Watching actress Megan Anderson on stage is like watching a kite loop about the sky in a brisk wind.
When that scrap of brightly colored paper zooms through the air and twists in unexpected directions, the scene is as joyful as it is unpredictable. Like the kite, Anderson only appears to be untethered. In reality, she's anchored firmly to the ground.
Anderson's particular patch of turf is Baltimore. The city is where she was born, went to school, married actor Kyle Prue and is raising their 6-year-old daughter, Zoe. It's in Baltimore where Anderson mourned the death of her beloved father, and where she eats dinner every Sunday with her extended family.
And Baltimore is where Anderson found her performing home — she's a member of the Everyman Theatre ensemble, which she joined right out of college. She also played the recurring role of Baltimore first lady Jennifer Carcetti in the HBO series, "The Wire."
"When I was younger, being on stage was about getting attention," Anderson says. "But now it's about the work. When I'm performing, all my senses turn up a notch. I'm hyper-aware."
Tonight , Anderson tackles one of the most challenging roles of her career, that of the badly maimed and desperate young heroine of David Harrower's "Blackbird." (Everyman officials emphasize that "Blackbird's" adult subject matter makes the show unsuitable for children.)
"I thought I knew what Megan could do," says Vincent Lancisi, Everyman's artistic director. "And then I saw 'Blackbird's' final dress rehearsal. Megan was crazy good, even by her standards. The audience won't know what hit them."
Though she's been performing professionally for 11 years, Anderson is just 32 years old.
"Megan has a gift," says Everyman ensemble member Carl Schurr. "There are well-trained actors who are disciplined and can muddle through a play. Megan works hard. But she seems to have been born knowing what to do."
If Anderson wanted to see her name on a Broadway marquee, she probably could make that happen. But the actress seems happiest honing her craft in her hometown. She tells a funny story about her foray into the New York performing world that includes a characteristic joke at her own expense.
A few years ago, Anderson scraped together the train fare and made an appointment to audition for an agent in the Big Apple.
"The agent said she loved me and that I was talented," Anderson says."But she basically told me that if I wanted to go anywhere with my career, I'd have to stuff chicken cutlets in my bra.
"I couldn't get back to Baltimore fast enough."
Despite the actress' reference to her purported lack of curves, she exudes comfort with her physical self. As one of five siblings and the only girl among triplets, she grew up playing sports and climbing trees. Perhaps the actress' tomboy past gives her both a sense of ease in her own skin and ready access to her emotions – which, after all, are somatically based.

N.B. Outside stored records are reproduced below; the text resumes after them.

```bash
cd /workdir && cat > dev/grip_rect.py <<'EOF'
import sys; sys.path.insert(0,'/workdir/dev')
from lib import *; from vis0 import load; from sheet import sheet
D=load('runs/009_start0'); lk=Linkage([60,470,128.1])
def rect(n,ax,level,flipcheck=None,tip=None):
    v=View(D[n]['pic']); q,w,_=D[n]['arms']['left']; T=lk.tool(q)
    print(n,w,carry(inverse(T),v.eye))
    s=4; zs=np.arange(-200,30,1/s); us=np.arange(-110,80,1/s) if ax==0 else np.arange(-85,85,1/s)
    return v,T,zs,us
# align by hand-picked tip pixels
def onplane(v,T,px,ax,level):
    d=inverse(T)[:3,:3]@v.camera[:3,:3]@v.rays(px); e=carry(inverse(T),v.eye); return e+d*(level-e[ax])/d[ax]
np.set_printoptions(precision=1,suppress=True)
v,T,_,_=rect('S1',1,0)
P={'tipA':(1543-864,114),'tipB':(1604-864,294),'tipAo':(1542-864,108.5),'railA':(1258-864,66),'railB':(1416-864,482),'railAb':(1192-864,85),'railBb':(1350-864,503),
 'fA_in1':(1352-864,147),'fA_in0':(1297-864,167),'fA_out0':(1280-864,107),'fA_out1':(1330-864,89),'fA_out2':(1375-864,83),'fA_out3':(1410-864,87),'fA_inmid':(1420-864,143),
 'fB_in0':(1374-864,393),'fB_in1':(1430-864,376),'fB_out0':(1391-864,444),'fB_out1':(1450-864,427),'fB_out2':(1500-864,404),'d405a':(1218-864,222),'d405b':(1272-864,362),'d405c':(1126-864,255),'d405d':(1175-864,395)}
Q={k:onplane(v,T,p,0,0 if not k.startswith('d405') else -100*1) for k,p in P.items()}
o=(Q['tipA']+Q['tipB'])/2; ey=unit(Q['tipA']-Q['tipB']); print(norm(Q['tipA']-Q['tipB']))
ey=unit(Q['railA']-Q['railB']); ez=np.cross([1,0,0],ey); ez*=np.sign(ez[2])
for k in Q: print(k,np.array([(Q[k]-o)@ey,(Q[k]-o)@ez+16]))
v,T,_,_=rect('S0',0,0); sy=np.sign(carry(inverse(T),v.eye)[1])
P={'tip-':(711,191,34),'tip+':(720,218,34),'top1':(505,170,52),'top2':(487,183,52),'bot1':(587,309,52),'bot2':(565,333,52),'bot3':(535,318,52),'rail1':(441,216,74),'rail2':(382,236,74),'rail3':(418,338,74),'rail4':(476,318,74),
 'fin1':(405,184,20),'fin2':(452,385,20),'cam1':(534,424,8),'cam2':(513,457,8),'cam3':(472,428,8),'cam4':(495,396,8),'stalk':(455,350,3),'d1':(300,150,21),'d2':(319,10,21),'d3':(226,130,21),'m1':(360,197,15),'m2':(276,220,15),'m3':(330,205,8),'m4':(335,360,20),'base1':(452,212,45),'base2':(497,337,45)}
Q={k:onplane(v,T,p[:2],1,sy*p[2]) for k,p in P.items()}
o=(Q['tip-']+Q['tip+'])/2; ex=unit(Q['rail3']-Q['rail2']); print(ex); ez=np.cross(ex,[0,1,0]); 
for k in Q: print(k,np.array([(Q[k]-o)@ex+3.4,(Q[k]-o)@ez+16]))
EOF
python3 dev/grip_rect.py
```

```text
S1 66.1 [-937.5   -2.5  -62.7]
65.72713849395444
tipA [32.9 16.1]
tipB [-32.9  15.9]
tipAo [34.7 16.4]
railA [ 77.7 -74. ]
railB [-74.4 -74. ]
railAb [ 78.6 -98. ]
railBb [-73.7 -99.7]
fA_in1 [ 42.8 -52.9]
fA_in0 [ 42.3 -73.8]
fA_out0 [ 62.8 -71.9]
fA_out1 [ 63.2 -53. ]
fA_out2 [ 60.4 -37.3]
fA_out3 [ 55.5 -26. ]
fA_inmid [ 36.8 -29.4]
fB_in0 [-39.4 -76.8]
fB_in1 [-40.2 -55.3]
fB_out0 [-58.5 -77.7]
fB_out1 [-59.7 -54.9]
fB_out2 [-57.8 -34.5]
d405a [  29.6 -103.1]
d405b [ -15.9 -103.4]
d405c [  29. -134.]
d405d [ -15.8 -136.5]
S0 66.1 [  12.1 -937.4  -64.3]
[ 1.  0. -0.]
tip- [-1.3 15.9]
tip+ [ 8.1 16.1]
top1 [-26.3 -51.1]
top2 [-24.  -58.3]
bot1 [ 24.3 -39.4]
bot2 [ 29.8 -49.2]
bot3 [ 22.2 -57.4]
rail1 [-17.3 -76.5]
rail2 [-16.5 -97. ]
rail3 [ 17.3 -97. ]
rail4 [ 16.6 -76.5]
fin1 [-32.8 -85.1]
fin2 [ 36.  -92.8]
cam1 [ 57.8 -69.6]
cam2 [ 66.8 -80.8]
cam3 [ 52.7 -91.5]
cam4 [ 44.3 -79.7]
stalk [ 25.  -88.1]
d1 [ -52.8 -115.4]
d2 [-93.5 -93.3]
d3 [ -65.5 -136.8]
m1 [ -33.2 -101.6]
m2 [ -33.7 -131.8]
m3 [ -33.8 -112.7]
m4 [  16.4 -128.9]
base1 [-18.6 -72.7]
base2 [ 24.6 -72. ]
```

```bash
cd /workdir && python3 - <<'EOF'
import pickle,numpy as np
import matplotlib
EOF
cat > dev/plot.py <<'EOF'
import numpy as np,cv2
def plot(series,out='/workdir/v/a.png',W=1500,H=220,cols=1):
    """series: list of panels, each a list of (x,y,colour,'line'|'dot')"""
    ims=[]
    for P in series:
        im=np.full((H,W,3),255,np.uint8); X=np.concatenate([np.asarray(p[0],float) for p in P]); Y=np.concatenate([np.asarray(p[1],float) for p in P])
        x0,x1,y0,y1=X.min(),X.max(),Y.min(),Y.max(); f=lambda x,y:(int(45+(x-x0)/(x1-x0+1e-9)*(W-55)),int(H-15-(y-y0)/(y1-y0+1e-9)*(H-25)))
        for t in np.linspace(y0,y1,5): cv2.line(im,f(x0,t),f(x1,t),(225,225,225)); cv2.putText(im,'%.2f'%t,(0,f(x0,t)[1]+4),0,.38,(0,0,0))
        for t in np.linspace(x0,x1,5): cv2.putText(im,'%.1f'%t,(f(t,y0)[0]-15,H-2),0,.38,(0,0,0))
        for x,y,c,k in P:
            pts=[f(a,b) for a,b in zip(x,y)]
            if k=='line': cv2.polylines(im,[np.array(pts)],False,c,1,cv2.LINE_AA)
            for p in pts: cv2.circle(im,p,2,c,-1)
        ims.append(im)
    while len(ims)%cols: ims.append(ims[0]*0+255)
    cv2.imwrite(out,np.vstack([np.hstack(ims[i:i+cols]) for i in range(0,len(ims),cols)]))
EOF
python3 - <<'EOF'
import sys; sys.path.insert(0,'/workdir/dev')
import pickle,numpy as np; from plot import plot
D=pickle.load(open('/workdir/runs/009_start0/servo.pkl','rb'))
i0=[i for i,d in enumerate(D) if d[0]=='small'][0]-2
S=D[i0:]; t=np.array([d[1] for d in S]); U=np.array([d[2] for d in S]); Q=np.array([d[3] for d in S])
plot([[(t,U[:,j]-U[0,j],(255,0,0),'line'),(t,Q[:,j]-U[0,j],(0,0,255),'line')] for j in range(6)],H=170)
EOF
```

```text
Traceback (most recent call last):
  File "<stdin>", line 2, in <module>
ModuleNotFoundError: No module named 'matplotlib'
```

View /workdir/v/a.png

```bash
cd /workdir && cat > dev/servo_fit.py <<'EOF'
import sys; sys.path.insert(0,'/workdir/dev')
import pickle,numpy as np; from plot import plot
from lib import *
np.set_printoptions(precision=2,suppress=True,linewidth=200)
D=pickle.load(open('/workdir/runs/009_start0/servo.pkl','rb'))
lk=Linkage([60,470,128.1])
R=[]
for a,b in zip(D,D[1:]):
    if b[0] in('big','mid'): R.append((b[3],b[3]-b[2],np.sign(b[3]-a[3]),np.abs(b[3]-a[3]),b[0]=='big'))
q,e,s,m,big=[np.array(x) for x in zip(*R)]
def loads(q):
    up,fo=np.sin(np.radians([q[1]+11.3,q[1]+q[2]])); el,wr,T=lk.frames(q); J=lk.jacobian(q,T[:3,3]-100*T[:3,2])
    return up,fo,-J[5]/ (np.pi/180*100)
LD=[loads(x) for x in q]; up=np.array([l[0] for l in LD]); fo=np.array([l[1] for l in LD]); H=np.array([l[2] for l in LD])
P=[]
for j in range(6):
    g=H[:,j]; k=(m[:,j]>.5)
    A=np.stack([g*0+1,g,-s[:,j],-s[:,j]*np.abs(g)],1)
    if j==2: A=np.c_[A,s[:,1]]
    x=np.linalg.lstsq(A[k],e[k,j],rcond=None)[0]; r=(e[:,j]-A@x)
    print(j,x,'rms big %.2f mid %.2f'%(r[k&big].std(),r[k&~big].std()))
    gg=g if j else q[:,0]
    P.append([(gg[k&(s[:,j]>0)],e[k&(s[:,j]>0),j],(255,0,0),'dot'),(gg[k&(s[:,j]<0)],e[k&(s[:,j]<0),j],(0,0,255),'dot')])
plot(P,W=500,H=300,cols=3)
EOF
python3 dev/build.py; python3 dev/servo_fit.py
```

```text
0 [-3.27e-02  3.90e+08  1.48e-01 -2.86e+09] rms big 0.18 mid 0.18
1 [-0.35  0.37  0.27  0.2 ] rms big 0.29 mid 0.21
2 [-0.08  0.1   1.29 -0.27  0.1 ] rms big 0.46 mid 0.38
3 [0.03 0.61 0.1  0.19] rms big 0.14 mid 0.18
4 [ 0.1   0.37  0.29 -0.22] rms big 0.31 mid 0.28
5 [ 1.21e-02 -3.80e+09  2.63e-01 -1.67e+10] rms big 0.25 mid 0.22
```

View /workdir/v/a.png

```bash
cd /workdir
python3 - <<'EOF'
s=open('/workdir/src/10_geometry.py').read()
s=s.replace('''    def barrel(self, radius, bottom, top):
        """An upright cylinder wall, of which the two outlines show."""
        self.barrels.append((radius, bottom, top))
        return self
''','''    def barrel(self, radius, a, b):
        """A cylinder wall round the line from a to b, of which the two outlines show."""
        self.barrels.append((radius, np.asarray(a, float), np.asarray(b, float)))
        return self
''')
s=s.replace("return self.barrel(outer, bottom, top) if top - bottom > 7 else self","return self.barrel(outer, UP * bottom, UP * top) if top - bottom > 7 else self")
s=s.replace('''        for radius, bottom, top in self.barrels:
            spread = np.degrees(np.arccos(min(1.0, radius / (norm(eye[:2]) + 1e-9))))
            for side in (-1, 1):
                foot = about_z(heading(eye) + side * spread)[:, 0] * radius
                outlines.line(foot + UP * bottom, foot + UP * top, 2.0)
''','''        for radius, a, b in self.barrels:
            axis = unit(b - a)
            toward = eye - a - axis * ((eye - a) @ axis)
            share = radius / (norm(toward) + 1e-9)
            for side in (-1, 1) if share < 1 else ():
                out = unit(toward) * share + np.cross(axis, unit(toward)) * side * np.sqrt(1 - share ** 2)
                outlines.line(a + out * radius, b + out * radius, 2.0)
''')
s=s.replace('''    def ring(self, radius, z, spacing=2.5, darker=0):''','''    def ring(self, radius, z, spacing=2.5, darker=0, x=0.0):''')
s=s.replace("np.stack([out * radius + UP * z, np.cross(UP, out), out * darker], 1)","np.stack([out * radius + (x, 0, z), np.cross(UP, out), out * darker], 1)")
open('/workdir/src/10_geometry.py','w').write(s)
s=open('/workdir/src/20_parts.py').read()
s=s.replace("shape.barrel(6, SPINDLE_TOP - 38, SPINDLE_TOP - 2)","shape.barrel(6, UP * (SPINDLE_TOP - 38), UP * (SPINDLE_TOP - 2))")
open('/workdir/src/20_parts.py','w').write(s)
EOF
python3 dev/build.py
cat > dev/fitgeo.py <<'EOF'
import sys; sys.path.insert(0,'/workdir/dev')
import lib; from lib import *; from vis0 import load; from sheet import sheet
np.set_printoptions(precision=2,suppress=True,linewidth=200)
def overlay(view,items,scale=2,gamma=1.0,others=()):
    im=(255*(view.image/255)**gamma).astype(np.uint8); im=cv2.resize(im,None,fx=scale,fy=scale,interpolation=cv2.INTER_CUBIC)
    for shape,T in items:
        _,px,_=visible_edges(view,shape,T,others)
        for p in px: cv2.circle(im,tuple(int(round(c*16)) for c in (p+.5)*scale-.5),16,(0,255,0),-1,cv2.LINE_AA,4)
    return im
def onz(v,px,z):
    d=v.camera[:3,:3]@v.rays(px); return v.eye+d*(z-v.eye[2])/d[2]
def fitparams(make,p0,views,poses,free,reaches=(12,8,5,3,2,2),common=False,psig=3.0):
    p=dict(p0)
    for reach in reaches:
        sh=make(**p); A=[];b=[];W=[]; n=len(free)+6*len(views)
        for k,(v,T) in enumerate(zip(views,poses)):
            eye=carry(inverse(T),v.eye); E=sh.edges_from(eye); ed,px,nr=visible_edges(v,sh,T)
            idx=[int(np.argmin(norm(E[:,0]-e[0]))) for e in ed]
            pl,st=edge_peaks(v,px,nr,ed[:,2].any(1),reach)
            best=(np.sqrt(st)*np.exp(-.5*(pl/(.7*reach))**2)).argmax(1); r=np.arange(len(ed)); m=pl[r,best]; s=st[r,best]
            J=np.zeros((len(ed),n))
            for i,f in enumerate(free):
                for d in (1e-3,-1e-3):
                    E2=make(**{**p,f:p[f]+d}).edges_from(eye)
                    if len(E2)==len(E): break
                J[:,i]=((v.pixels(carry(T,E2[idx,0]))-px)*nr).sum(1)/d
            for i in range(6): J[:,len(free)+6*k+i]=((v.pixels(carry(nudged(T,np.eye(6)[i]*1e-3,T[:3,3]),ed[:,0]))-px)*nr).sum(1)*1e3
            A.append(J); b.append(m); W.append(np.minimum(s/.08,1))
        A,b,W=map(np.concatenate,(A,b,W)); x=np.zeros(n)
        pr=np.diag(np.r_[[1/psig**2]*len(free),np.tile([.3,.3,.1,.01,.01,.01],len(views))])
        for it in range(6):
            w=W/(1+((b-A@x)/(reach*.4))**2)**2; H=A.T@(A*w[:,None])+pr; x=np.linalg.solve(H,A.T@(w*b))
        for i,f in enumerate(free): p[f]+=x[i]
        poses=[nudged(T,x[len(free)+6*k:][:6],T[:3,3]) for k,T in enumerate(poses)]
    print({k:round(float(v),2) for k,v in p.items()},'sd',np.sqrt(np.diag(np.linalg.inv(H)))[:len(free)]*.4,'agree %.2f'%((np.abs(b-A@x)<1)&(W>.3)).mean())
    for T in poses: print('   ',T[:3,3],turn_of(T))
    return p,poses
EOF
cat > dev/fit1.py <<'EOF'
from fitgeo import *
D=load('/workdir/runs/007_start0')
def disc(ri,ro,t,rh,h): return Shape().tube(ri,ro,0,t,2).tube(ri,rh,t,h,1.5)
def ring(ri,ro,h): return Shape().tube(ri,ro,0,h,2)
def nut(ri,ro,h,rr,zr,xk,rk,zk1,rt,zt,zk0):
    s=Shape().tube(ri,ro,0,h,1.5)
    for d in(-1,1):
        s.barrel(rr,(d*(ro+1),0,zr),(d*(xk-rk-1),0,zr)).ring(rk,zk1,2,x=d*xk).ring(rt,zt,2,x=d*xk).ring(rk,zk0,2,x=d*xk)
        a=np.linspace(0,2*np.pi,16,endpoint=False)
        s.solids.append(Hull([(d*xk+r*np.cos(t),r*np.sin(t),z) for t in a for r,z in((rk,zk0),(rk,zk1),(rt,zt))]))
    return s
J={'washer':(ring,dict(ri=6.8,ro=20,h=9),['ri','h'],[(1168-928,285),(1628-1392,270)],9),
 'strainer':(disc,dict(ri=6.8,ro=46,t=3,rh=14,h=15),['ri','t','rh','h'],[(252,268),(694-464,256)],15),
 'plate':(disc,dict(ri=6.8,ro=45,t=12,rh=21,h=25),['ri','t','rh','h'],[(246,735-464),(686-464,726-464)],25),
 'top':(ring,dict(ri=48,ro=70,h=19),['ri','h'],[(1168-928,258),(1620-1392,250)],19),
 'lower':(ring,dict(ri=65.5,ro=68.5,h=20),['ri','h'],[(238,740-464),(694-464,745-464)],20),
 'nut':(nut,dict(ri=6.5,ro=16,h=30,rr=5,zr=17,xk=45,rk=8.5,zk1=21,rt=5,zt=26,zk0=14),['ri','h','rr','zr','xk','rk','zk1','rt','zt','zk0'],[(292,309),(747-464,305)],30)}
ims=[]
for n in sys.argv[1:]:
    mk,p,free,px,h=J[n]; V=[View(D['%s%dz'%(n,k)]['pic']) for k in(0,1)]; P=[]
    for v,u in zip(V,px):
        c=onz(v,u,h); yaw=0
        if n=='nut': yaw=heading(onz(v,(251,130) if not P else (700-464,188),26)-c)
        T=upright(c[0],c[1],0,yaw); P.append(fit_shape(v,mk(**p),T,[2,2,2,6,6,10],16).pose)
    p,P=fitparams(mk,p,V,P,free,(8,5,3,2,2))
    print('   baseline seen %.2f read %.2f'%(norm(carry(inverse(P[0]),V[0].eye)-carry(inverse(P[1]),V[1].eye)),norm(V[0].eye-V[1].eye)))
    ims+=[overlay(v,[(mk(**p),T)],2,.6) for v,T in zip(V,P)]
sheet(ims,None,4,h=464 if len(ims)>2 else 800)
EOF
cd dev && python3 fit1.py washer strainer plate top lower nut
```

Lancisi easily recalls Anderson's initial audition for the troupe in 1999 — a day when the actress' life changed direction as abruptly as a kite hitting a wind shear.
The troupe was seeking an ingenue to play a Jewish Southern debutante, circa 1939, in Alfred Uhry's "The Last Night at Ballyhoo." A colleague who taught at Towson University recommended Anderson, his most gifted student.
The fledgling actress was so green that she came to the audition without having read the script.
"Megan was wearing jeans and lace-up boots, which was woefully inappropriate for the role she was auditioning for," Lancisi says.
"Then, she opened her mouth and blew us all away. She put up no barriers. She seemed to have a direct pool of emotions that she could draw on, channeling them when she needed them, and controlling them when she didn't. We were all smitten, and I asked her to be part of the company less than a year later."
The director expected Anderson to perform with Everyman for a year or so, get some seasoning and move on.
"I was watching all that raw talent take shape before my eyes, and I thought, 'Oh, she's not going to be around here long,' " Lancisi says. "I thought, 'She'll be here for a year, and then she'll be gone.'
"Thank God, Kyle stopped that."
That audition didn't just set Anderson's career in motion. It introduced her to her future husband, who portrayed her character's romantic interest in "Ballyhoo."
"Kyle was so good-looking, and so smart and so kind," the actress recalls. "It was clear we had a lot of chemistry. It got so that I couldn't wait for him to show up at rehearsal. I had to fall in love with him for the show, but it wasn't that hard to do."
At the time, both Anderson and Prue were involved in long-term relationships. As a veteran performer, Prue knew how confusing acting can be for the performers, who must fool themselves into developing genuine feelings for a make-believe world.
"Intellectually, I realized that some of what I was feeling for Megan wasn't real," Prue says. "We talked about it, and we kept saying, 'This is wonderful, but this is not real life.'."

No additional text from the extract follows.